First, he encounters the devil in the strength of the 40 day fasting. He is spiritually strong as he encounters evil as a result of spiritual disciplines like fasting, prayer, and the study of scripture. When Jesus answers the devil’s enticing temptations, he doesn’t ask God to rescue him in some impressive way. He quotes scripture. This is the second way he renounces the devil. Jesus is so bathed in Holy Scripture that he is able to bring the story that is centuries old forward into his own life for strength, and his words send the devil packing. The Holy Spirit, spiritual disciplines and an immersion in scripture made Jesus strong enough to resist and continue to resist even to the cross and these will make us strong enough in this wilderness we wander in today.

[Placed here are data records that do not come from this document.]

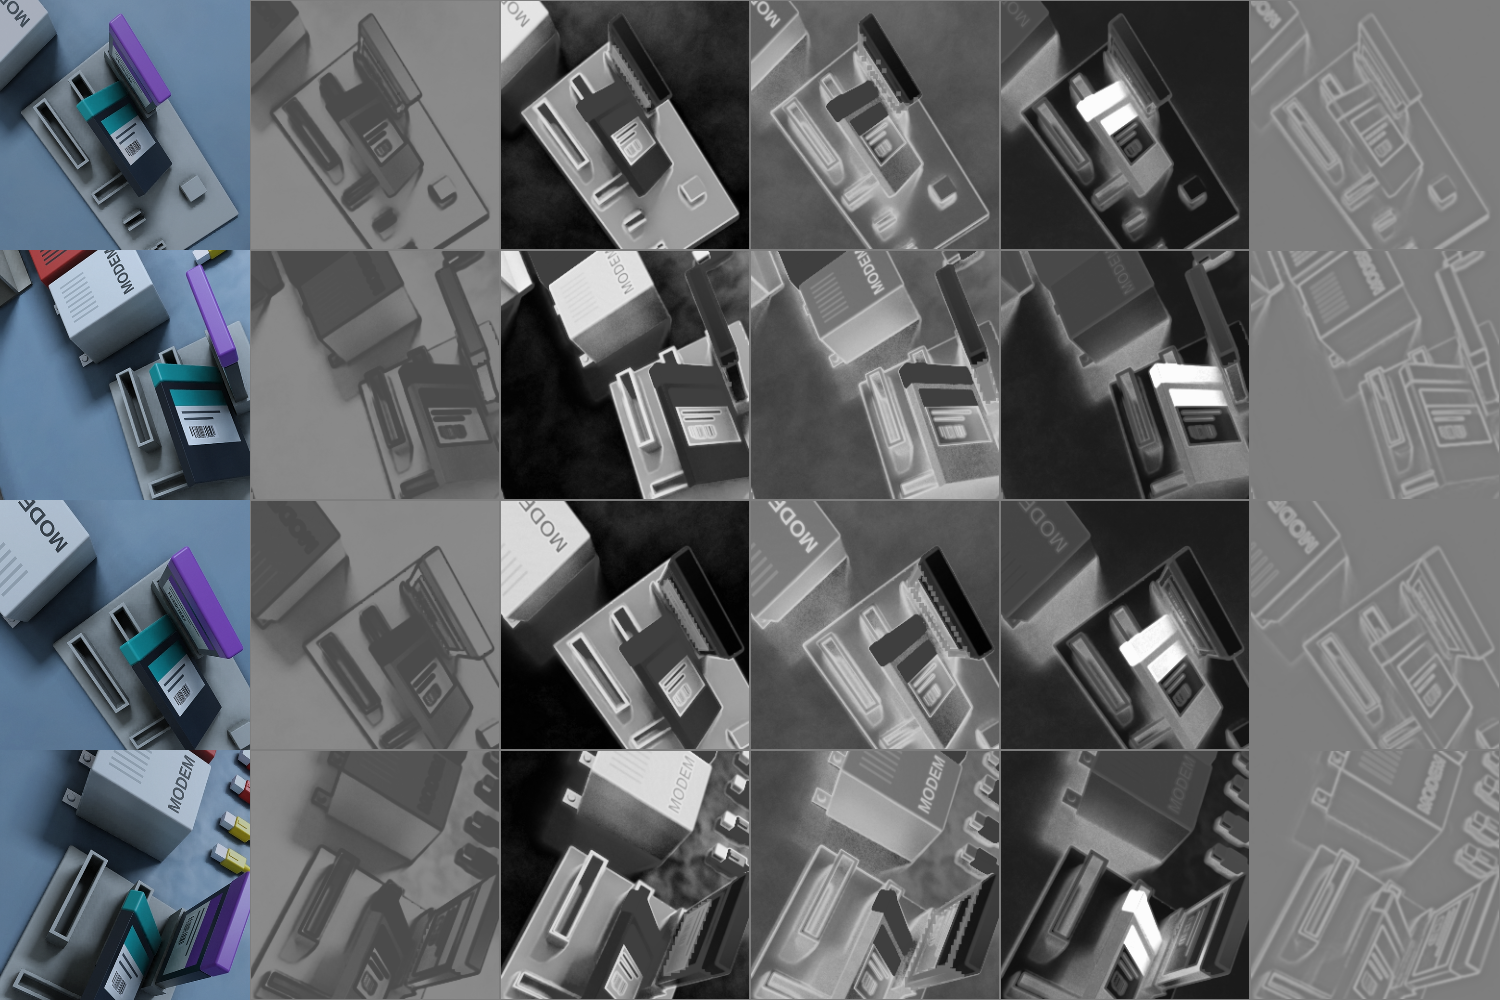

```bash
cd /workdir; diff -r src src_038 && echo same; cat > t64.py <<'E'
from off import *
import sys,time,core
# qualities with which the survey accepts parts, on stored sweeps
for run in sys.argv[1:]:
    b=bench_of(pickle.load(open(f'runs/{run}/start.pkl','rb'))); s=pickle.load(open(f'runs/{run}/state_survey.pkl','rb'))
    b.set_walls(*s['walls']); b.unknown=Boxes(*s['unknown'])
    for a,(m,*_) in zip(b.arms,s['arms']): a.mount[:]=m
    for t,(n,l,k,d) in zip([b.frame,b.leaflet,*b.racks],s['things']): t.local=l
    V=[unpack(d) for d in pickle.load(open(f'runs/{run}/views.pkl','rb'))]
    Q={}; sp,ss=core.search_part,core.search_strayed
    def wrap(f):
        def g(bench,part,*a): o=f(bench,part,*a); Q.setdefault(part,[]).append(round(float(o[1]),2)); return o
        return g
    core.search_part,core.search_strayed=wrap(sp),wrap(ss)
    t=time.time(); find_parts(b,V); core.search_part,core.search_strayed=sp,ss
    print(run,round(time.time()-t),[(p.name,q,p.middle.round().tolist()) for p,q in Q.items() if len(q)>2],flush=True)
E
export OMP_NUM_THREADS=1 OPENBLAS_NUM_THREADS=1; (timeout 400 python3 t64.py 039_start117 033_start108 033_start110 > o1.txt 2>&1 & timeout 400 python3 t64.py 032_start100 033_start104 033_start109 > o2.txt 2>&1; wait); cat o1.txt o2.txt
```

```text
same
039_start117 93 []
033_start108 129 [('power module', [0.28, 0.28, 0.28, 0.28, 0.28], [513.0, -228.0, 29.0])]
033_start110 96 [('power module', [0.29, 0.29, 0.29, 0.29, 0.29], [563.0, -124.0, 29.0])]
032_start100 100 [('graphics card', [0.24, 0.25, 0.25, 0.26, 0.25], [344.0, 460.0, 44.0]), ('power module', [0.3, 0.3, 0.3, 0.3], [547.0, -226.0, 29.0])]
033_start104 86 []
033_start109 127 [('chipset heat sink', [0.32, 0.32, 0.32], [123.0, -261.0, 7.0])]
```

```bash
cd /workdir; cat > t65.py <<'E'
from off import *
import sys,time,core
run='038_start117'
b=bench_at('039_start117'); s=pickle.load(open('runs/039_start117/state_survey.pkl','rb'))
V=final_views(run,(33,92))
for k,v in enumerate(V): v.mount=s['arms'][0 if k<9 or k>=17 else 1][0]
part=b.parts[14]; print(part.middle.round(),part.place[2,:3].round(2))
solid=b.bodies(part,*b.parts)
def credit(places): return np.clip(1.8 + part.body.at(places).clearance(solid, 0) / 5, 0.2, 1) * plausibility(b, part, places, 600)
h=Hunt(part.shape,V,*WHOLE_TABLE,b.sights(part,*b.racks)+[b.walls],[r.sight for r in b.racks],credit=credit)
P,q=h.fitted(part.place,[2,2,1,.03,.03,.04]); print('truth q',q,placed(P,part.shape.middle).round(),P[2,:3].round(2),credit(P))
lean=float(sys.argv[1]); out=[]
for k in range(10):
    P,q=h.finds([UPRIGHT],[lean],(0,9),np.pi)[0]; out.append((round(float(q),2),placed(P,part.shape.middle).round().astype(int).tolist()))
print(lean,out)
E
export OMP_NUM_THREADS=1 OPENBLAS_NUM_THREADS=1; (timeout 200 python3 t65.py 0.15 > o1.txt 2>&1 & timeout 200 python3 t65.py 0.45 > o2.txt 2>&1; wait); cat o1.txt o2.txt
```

The scriptures for today all differ in the way they challenge us for this Lenten season. From the summary of the story in Deuteronomy of God’s promise of fulfillment for Israel after forty years of desert wandering that reminds us that the work we do and the things we produce are given to us by the same God who gives us the strength to accomplish it, to the creed in Romans that Paul says is enough for our salvation, to the picture of Jesus leaning on prayer, fasting, and scripture to strengthen himself against the temptations of the devil, all to remind us that our lives depend on God alone. This makes a great beginning to Lent. May it be a season of growing into the love and strength of our Lord as we make this 40 day journey with Jesus toward the cross and the resurrection.